The latest work from his pen appeared only last year, and the reviews are still occupied in discussing its merits. Its full title is "The Formation of Vegetable Mould through the action of Worms, with observation on their habits." It is an octavo volume of 330 pages, and is as fine a specimen of scientific observation and inductive reasoning, although the author was 72 years old, as his first work, "A Naturalist's Voyage," begun at the age of 22 years, or his "Origin of Species," published when he was 50. In a recent review of it a critic who repudiates the doctrine of evolution, says of the author's works in general:—"No such rich storehouse of facts respecting the natural history of vegetable, animal, and even human life has perhaps ever been accumulated by a single man." That is high praise, coming from the Quarterly Review, and it does not surpass the truth. Darwin's whole life has been one long honest, unobtrusive, patient, fearless questioning of nature. Fierce as the controversy of opinion around him has been, his own writings are free from passion and bitterness; and those who differ most from his conclusions must respect his transparent sincerity.
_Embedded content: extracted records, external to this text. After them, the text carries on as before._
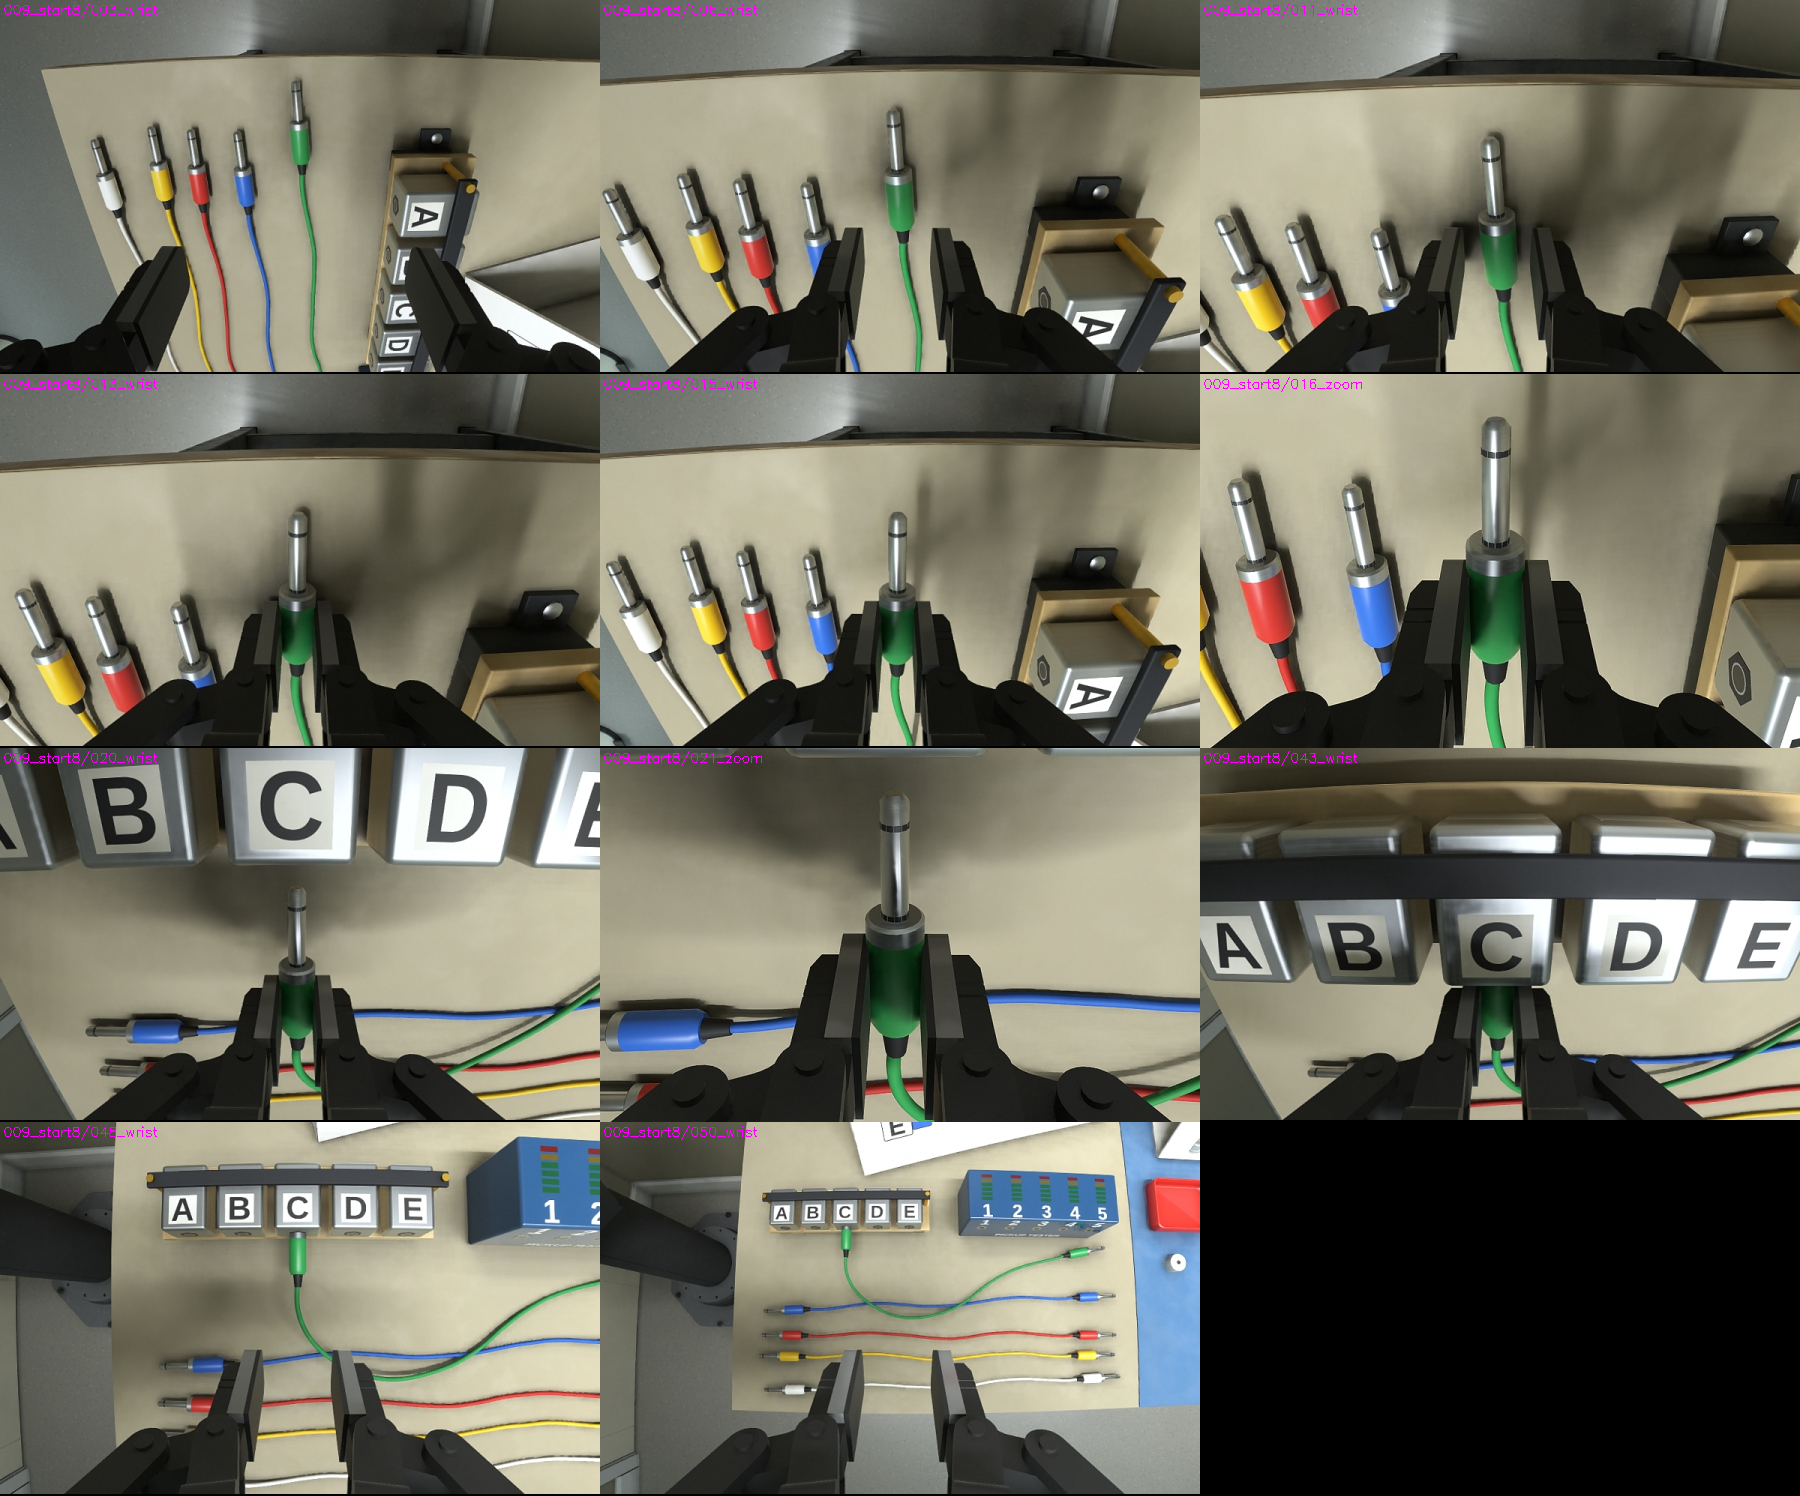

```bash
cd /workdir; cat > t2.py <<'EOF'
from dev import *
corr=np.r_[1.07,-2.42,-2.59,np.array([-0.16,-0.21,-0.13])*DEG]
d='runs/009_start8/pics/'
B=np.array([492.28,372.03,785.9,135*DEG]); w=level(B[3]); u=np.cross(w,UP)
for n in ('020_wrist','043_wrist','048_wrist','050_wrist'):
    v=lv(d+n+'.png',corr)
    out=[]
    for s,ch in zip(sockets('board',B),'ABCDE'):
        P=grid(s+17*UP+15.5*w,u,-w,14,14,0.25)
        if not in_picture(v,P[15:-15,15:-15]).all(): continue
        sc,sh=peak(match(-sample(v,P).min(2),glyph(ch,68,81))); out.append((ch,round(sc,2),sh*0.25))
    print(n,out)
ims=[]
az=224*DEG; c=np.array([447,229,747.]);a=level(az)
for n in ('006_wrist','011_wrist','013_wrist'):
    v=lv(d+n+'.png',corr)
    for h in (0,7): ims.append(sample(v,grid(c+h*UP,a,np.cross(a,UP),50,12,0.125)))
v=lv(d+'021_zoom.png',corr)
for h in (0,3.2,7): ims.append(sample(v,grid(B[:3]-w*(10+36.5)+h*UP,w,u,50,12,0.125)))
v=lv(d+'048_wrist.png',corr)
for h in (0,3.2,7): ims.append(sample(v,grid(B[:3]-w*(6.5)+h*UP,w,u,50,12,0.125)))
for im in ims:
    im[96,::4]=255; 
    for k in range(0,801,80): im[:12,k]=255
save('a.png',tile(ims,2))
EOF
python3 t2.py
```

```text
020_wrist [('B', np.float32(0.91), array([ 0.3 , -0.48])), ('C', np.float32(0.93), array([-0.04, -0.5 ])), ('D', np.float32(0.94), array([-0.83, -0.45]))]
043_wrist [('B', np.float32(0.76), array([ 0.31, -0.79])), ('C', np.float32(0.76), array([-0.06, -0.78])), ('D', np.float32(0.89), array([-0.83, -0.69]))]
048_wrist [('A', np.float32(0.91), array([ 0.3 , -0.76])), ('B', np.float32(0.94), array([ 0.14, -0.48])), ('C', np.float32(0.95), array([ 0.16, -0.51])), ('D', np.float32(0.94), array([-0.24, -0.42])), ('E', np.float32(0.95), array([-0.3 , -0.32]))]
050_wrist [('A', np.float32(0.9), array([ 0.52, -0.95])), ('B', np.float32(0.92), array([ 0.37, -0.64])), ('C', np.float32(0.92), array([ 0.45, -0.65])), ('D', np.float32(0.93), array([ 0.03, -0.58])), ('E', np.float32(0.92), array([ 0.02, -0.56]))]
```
Of his private life the world knows little, the man has been so completely identified with his work. But loving hands have preserved records which will some day see the light, and loving hearts cherish memories of him dearer than the great fame he has won; and we may fitly close this brief notice with the eloquent lines written by Dr. Erasmus Darwin in 1781, as no unworthy epitaph on that stone which will soon mark the last resting-place of his still more distinguished grandson in his green English grave:—

"Roll on, ye stars! Exult in youthful prime.

Mark, with bright curves, the printless steps of Time.

Near, and more near, your beamy cars approach,

And lessening orbs on lessening orbs encroach.

Flowers of the sky! ye, too, to age must yield,

Frail as your silken sisters of the field.

 Star after star from Heaven's high arch shall rush;

Suns sink on suns, and systems systems crush;

Headlong, extinct, to one dark centre fall,

And death, and night, and chaos mingle all!

Till o'er the wreck, emerging from the storm,

Immortal Nature lifts her changeful form;

Mounts from her funeral pyre on wings of flame,

And soars and shines another and the same."